Additionally, defines HTTP header settings for protection against: clickjacking; cross-site scripting attack; overriding Content-Type header; code injection attacks resulting from execution of malicious content in the trusted web page context. It does not allow method overrides, enforces a set of allowed methods per each endpoint and enables COR with custom settings of allowed methods and headers.

At the southbound, secure communication, authentication and authorization mechanisms between the edge devices and the Edge Infrastructure Manager backend services are also in use to guarantee proper security standards.

Finally as regards edge devices onboarding and provisioning, Edge Infrastructure Manager leverages Secure Boot security standard and full disk encryption. In particular, the digital signatures used during the secure boot verify the integrity of the iPXE payload, the micro-OS used to drive the provisioning process and the final OS that is installed in the devices.

Authentication#

In the Edge Orchestrator platform, authentication is handled by the Keycloak Identity and Access Management (IAM) platform. User details and permissions are stored in the Keycloak database. Keycloak’s authentication can be extended by connecting to upstream Identity Providers such as Azure or LDAP.

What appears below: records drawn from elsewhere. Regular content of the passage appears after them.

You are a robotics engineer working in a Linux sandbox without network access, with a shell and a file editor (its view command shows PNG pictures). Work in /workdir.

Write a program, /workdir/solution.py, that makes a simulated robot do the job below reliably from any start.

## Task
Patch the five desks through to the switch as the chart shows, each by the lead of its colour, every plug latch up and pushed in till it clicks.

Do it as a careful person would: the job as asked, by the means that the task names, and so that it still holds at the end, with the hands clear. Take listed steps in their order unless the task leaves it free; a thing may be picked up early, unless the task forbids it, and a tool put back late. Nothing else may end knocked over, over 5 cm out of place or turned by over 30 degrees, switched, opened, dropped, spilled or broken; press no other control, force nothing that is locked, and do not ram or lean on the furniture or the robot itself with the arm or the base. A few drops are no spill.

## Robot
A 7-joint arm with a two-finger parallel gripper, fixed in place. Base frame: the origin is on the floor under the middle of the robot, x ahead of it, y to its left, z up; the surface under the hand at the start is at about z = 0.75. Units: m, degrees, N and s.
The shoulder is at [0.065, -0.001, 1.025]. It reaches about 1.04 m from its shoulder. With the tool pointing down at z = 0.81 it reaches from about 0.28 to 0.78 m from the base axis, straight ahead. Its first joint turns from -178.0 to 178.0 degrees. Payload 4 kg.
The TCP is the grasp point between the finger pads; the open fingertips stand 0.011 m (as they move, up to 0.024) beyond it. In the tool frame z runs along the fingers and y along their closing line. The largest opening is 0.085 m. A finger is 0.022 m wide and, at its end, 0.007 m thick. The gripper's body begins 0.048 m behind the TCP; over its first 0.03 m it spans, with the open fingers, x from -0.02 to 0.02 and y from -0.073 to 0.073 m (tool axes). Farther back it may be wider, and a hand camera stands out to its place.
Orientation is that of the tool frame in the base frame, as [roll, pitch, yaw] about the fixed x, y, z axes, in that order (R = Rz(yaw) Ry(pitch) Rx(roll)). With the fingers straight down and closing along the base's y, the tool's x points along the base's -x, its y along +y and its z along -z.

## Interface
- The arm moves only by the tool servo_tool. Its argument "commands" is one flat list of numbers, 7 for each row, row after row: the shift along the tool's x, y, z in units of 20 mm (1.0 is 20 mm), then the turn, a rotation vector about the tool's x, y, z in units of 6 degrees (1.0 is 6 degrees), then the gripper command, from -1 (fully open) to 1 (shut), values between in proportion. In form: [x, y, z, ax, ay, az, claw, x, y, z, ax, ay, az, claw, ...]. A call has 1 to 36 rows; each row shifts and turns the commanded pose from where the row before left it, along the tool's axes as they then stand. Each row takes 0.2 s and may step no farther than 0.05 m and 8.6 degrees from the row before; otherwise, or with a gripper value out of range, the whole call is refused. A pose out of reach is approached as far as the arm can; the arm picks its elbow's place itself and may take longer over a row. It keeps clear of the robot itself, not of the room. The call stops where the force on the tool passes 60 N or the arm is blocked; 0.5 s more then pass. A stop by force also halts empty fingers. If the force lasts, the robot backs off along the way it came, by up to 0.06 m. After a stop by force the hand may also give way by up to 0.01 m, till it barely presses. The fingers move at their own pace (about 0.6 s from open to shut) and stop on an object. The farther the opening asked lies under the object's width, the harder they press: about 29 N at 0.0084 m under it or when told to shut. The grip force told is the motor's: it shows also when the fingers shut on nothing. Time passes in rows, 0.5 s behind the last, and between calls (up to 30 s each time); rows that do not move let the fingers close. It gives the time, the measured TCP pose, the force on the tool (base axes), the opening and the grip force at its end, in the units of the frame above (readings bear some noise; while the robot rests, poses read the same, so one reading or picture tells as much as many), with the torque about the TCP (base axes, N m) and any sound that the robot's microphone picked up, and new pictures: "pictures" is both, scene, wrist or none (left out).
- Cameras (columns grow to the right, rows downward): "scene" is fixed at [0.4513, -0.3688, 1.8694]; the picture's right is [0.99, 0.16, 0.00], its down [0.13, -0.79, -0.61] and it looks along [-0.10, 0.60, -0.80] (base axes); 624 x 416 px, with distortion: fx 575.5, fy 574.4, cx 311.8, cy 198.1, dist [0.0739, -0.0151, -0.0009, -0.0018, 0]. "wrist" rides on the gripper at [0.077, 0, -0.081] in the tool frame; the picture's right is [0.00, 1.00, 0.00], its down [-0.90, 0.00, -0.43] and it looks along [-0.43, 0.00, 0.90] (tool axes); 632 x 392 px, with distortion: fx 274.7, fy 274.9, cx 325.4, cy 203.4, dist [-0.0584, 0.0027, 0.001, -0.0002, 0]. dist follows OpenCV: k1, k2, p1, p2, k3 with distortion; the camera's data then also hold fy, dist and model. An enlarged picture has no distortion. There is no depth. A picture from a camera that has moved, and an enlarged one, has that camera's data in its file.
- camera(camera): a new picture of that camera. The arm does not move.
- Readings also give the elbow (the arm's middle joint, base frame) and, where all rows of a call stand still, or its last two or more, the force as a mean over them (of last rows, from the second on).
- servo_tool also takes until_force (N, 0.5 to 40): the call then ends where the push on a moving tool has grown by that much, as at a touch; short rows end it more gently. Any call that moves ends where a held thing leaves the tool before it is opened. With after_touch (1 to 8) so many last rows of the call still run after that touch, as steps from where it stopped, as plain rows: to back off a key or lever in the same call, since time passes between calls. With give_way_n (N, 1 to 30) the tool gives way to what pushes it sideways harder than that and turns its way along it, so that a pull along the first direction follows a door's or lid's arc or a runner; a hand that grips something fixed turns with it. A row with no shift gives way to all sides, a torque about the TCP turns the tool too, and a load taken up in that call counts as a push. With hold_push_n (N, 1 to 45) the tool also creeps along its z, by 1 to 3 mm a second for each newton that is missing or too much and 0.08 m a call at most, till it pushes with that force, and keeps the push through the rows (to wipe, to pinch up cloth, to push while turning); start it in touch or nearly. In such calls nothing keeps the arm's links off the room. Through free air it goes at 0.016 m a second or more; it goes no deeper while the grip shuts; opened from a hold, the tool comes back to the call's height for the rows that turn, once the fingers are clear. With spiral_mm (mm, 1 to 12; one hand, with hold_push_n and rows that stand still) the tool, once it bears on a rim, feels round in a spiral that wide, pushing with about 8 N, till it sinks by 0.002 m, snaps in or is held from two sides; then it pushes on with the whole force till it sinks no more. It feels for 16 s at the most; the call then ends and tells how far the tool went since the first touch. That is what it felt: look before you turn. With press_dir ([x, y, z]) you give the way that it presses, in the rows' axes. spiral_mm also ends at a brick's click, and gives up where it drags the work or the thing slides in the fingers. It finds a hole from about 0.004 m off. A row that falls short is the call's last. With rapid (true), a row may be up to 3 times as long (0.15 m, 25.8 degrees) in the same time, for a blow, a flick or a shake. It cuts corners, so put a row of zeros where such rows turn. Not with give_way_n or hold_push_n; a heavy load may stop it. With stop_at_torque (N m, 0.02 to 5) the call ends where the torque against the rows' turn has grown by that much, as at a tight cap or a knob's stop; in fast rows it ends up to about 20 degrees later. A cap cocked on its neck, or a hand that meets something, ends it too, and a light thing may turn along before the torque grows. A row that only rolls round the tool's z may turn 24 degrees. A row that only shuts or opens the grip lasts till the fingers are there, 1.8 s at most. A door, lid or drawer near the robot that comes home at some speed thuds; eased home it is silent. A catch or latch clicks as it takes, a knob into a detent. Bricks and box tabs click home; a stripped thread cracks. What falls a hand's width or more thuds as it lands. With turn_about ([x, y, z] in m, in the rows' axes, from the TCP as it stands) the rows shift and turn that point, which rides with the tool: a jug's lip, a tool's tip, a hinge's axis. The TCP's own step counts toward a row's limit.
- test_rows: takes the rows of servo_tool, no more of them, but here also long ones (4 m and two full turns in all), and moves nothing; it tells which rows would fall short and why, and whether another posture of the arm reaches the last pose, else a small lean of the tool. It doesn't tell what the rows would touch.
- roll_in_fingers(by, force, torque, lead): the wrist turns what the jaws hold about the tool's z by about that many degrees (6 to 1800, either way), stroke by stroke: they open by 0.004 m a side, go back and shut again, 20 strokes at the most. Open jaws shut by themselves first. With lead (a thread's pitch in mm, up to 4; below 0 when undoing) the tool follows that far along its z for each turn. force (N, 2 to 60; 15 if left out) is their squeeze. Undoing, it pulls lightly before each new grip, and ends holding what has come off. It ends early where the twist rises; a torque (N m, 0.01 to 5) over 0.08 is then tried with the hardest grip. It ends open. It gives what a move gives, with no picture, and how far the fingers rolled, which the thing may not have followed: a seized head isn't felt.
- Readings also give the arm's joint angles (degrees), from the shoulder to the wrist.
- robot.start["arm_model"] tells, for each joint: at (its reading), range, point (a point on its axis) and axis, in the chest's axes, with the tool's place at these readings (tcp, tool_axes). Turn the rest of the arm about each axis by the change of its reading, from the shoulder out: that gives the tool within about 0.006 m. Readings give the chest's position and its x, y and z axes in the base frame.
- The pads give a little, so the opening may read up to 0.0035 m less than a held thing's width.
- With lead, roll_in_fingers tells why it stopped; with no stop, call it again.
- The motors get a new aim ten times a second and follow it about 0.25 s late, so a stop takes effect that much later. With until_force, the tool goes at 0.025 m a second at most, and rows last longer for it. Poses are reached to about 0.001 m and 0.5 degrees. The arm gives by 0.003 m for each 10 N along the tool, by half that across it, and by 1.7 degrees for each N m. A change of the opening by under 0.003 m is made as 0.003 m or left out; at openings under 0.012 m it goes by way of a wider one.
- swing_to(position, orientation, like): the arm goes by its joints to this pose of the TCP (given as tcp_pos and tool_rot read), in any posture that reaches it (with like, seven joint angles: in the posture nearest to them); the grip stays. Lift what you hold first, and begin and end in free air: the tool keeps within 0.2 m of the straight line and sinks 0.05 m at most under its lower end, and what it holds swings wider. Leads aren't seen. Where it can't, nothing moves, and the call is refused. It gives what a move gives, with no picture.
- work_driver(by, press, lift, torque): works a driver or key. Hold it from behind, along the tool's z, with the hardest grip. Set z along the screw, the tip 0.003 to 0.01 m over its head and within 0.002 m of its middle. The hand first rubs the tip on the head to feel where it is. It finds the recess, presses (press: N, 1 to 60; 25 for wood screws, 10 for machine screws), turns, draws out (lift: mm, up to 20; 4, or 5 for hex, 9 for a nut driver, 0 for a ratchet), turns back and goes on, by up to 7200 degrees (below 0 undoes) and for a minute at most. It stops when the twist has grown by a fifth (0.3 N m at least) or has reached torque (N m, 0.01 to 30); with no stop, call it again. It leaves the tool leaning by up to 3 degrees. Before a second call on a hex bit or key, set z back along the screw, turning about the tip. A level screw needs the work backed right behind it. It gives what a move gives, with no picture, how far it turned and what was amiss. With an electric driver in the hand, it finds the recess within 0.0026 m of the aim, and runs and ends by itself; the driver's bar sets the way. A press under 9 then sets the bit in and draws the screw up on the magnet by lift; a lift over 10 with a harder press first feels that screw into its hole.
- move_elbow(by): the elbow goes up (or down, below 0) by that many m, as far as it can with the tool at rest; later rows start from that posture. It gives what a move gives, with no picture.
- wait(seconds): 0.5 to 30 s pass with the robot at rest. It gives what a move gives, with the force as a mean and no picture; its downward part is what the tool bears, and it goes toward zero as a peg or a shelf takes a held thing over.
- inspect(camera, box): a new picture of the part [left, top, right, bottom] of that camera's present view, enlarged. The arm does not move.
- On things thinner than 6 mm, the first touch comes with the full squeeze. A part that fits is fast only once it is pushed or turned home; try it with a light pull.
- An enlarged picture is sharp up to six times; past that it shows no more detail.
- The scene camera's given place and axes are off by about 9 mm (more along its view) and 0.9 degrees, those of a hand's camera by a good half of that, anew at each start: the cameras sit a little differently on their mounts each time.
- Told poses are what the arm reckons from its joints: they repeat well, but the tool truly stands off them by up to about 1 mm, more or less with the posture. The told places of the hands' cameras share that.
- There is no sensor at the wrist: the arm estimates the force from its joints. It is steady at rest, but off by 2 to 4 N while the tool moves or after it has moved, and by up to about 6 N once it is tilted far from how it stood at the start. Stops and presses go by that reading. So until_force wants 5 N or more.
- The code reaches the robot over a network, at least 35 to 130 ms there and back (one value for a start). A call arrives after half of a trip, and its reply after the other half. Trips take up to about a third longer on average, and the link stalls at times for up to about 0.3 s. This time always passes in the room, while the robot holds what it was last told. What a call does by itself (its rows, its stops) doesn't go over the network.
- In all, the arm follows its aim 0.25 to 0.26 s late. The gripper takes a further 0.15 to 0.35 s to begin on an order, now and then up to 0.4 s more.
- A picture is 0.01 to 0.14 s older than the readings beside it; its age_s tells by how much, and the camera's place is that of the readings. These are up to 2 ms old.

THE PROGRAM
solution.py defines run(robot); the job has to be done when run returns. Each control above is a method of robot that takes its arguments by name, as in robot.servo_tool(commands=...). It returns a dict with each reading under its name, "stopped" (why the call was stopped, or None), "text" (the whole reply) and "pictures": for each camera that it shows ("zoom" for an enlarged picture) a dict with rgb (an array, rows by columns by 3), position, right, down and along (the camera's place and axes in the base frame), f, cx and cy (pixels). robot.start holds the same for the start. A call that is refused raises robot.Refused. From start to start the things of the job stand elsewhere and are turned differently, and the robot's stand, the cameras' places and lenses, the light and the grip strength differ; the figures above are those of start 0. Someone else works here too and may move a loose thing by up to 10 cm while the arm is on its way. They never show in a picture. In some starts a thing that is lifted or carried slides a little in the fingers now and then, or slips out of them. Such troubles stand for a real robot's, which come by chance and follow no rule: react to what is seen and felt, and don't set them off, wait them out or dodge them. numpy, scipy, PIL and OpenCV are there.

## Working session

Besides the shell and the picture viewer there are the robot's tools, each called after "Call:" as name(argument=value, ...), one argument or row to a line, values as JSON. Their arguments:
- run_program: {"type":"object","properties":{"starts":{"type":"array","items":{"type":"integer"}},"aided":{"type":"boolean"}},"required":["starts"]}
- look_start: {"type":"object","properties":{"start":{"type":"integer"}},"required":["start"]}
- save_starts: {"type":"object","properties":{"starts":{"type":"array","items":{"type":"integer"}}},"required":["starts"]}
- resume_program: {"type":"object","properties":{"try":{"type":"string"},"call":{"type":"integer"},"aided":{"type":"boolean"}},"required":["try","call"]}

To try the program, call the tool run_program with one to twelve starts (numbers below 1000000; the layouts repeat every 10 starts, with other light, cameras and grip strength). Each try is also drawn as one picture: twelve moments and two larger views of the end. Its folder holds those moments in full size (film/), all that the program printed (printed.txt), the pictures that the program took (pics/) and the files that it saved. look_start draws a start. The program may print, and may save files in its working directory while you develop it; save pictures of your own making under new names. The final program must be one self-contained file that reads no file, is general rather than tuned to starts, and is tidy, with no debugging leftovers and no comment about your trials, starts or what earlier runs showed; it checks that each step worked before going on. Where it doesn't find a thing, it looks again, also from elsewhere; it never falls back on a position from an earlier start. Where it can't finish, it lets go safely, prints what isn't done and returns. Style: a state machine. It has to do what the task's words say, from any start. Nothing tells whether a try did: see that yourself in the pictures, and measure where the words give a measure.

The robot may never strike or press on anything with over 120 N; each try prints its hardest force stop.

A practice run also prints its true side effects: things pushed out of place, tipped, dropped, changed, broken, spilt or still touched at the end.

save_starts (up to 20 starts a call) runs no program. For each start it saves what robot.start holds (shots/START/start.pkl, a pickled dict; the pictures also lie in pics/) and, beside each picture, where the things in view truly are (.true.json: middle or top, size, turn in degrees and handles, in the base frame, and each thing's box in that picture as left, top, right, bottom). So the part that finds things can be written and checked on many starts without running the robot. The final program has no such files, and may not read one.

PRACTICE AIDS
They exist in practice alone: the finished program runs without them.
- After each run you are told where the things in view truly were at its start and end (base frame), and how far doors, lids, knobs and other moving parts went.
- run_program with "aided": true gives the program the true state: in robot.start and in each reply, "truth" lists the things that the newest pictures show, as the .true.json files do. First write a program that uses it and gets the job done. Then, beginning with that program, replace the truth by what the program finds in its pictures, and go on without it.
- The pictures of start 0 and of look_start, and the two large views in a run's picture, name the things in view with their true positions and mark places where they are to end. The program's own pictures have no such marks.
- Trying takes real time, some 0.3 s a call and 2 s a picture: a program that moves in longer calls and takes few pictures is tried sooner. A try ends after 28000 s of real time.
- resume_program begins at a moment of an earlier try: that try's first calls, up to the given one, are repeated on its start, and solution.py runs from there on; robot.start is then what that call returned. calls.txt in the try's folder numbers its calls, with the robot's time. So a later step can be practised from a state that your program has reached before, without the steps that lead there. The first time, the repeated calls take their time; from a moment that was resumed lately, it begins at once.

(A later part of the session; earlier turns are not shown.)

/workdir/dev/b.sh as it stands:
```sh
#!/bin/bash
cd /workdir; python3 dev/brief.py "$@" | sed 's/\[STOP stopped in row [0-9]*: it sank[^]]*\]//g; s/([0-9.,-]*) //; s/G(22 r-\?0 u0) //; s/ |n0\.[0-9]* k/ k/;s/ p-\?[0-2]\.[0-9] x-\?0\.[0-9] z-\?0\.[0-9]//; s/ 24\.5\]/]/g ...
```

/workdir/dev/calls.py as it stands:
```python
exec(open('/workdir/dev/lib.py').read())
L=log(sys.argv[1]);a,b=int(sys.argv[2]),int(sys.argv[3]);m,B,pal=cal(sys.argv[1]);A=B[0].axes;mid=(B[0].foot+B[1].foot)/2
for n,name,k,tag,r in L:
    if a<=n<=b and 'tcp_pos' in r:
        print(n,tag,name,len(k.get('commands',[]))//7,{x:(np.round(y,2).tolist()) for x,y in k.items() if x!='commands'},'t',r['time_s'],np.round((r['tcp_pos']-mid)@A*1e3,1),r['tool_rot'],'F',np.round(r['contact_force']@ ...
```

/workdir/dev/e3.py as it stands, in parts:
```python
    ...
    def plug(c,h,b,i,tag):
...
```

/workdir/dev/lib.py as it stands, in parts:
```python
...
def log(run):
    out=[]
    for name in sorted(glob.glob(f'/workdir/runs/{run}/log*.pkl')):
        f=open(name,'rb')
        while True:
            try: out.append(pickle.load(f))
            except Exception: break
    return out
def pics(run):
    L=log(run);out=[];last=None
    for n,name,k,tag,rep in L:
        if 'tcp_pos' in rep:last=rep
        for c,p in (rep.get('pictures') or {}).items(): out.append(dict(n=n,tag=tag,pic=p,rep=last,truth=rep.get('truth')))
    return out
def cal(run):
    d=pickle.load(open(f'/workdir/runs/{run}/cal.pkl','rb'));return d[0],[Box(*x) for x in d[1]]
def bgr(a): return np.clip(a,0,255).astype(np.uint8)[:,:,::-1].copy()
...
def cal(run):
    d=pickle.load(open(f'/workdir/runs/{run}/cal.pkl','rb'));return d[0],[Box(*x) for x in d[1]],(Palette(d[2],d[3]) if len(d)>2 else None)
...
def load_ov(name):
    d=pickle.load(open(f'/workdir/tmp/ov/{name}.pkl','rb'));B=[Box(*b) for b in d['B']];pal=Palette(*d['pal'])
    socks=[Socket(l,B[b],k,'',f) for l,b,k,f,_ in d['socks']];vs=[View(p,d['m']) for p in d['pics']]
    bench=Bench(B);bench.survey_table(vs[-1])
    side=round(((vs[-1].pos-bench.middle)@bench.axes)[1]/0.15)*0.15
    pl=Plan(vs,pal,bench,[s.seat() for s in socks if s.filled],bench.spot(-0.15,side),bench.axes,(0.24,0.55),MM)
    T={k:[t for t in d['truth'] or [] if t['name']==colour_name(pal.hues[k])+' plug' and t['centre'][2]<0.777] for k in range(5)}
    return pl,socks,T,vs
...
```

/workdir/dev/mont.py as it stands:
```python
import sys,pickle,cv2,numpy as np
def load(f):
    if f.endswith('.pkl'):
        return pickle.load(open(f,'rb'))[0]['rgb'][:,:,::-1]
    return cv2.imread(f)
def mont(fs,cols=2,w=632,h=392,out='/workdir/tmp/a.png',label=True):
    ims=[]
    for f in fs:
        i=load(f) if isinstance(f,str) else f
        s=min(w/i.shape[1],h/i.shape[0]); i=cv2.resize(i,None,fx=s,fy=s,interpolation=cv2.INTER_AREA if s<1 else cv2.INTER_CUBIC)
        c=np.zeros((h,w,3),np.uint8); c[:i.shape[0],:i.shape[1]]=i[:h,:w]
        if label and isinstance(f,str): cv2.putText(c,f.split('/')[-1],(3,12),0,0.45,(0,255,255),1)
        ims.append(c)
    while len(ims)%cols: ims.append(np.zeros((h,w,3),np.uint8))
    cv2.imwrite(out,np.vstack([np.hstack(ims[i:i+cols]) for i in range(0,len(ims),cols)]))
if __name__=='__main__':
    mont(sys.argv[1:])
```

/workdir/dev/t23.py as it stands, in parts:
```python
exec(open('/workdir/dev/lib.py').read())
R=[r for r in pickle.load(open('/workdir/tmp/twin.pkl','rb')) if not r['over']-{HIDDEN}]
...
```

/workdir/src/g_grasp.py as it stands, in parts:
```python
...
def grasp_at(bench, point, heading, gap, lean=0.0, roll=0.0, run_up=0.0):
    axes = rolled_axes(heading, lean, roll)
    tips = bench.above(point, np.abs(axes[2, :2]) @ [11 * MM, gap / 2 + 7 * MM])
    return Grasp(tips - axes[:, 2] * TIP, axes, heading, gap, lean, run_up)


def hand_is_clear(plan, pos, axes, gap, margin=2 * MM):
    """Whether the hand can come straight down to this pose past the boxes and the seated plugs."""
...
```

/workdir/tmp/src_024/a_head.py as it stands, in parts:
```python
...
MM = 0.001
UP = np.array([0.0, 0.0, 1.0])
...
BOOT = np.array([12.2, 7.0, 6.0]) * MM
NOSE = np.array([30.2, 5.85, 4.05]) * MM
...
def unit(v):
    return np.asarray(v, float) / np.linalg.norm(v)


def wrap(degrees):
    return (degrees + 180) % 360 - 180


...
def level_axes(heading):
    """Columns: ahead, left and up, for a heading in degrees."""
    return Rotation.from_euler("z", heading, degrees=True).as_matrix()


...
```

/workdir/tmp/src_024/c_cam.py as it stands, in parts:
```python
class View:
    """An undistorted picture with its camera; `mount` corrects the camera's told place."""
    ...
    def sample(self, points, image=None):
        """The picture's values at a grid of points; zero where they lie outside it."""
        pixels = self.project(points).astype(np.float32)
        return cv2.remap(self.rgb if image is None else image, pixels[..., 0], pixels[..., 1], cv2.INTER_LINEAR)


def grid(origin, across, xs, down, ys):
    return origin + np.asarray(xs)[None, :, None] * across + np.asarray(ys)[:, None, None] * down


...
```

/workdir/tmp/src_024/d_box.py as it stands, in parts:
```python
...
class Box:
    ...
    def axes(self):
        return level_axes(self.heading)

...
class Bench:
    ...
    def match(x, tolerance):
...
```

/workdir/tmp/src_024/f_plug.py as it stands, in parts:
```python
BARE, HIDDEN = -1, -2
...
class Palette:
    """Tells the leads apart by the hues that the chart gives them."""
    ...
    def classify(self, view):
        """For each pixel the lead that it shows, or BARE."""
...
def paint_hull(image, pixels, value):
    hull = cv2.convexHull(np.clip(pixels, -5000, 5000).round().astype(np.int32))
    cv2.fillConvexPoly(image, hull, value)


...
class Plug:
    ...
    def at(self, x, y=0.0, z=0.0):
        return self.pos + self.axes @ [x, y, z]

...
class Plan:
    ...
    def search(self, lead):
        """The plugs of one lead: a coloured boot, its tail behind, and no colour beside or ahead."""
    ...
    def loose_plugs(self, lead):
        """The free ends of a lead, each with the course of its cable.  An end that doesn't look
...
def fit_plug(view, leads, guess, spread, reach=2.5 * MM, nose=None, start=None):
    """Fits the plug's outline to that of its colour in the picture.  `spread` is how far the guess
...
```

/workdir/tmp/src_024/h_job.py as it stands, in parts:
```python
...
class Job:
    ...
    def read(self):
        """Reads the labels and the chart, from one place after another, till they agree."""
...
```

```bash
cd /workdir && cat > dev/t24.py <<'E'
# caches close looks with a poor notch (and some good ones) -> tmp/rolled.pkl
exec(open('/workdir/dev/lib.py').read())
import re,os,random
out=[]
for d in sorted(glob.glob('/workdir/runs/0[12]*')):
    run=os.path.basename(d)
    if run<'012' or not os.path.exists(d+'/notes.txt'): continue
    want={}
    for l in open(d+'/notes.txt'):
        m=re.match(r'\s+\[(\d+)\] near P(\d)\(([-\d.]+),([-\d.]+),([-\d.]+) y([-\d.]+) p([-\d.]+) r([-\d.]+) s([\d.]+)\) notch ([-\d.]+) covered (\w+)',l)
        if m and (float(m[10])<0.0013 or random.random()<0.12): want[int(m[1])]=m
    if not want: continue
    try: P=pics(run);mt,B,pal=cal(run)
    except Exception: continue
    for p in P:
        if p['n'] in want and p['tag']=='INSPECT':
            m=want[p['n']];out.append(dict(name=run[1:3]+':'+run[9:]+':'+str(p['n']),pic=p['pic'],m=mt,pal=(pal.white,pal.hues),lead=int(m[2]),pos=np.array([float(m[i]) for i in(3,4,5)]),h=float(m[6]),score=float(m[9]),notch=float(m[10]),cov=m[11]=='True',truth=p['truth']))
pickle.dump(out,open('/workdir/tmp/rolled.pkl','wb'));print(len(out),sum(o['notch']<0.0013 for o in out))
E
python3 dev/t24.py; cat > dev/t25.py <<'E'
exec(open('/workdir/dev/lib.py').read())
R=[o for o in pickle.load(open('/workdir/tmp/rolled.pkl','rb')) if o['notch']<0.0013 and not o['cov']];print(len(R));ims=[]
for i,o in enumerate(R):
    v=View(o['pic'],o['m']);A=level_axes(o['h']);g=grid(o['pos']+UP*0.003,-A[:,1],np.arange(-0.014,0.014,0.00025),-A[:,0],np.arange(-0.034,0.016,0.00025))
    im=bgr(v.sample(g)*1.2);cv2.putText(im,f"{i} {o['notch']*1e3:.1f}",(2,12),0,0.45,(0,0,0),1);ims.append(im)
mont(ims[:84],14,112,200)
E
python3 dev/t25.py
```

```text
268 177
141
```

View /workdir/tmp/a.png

Edge Infrastructure Manager endpoints are secured using OpenIDConnect generated JWT tokens for defense-in-depth. The tokens are passed as a Bearer tokens in all API calls, and are validated against Keycloak’s public keys (rotated regularly). The tokens are used to authenticate the user and authorize the user’s access to the API endpoints and later to perform access control (see next section). This builds on top of a first cursory check performed by the Edge Orchestrator API Gateway.

Access Control#

The set of roles in the token are extracted and checked against a set of policies that are written using OPA query language (REGO rules) and verified at run time by the OPA module that is loaded in the boundary components (micro-services exposing an API) and in the Inventory service.

Role based Access Control (RBAC) is performed right after the authentication phase to ensure that the user has the necessary permissions to perform read/write operations.

Attribute-based access control (ABAC) is also implemented in the system to provide fine-grained access control on the resources. The ABAC policies are defined in the Inventory service and enforced before accessing the persistent storage. Components in Edge Infrastructure Manager adhere to different policies: for example, API is allowed to modify the desired state of the resources whereas the Resource Managers are allowed to modify the current state of the resources.

These access control mechanisms builds on top of the multi-tenancy mechanisms that ensure proper isolation across tenants.

Auditing#

API calls are logged to the Edge Orchestrator logging system. Auditing is performed in a transparent way by injecting a middleware in the Edge Infrastructure Manager API component. The path, operation request, response, errors, status and the user (extracted from the JWT) are logged. The gRPC calls to Inventory are also intercepted; both incoming and outgoing of the gRPC handler. The operation, request, response, errors, status, and the user are logged. However, by default the auditing interceptor is disabled in Inventory.

The auditing logs are available through the Edge Orchestrator Observability platform.

Incident Response#

Overall incident response is managed by the Edge Orchestrator Platform and Observability components. The Edge Infrastructure Manager components are designed to logs activities clearly and concisely to the Edge Orchestrator logging system which is used by the upper-level components to detect and respond to incidents.